Many of the characters are caught at moments of great change or even crisis in their lives; the heartbreak of a single mother who has her child taken away by Social Services (‘Foxgloves’); the intolerable pressures of the modern workplace (‘So long, so long’). The settings of the stories stretch from Kerala to Kuala Lumpur to Northumberland but the ‘who am I?’ and ‘what am I doing here?’ problems remain.
Germaine Greer wrote in The Female Eunuch that the cage door had opened but no-one flew out. It feels that many of the female characters of Menon’s stories are sitting there with the door open, afraid.

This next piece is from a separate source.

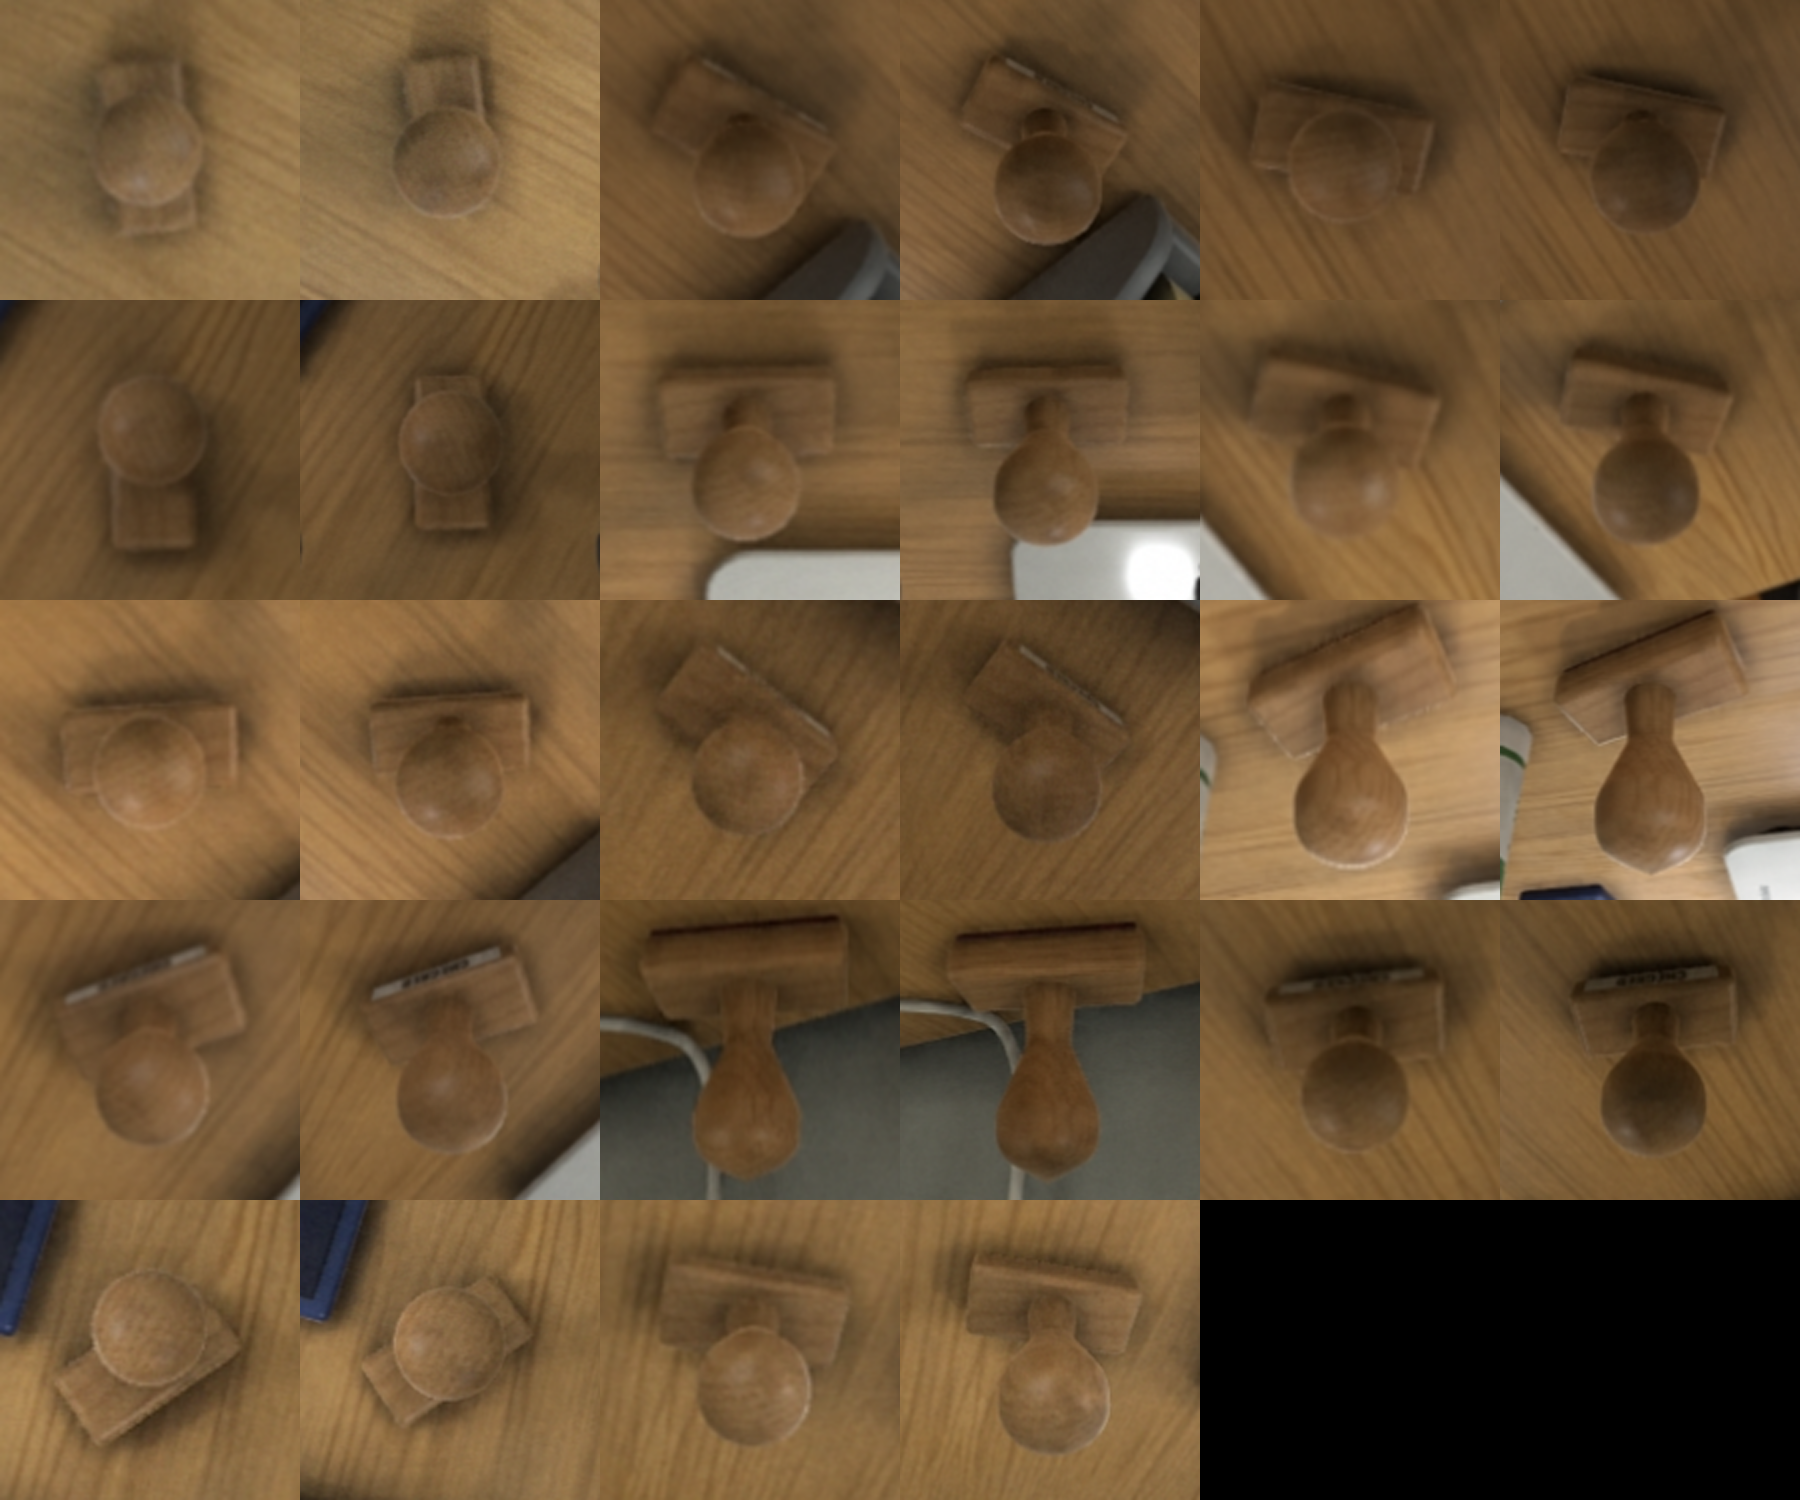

For example, In ‘For you are Julia’ a telephone call from a long ago lover leads to an interior examination of boredom and inadequacy.
Tom sees nothing but joy as the hymn puts it. He squints into the sun and sees another woman, and he never dreams it’s only me; only Julia tricked out with sunbeams and cataracts.
In a moment of pure Angela Carter, a bride is:
‘veiled in lace and trussed up in silk, and her feet are squeezed in blood red shoes. The church is silent in a bright, bitter pause and outside the summer day is ending.’
Or this from one of my favourite stories in the collection: ‘I see you in triplicate’ Caroline’s husband collecting his belongings from what was the family home, goes off with her Spanish class enrolment form (thinking it was a mortgage document). He then realises ‘the least of his mistakes’ and pushes the form back through the letterbox.
In the kitchen meanwhile Caroline is gnawing at the shining rind of a granny smith and drinking gin from a jar that once held home-made chutney.
I loved that jar of chutney for it represents the very pinnacle of the earth mother dream, turned to gin soaked nightmare.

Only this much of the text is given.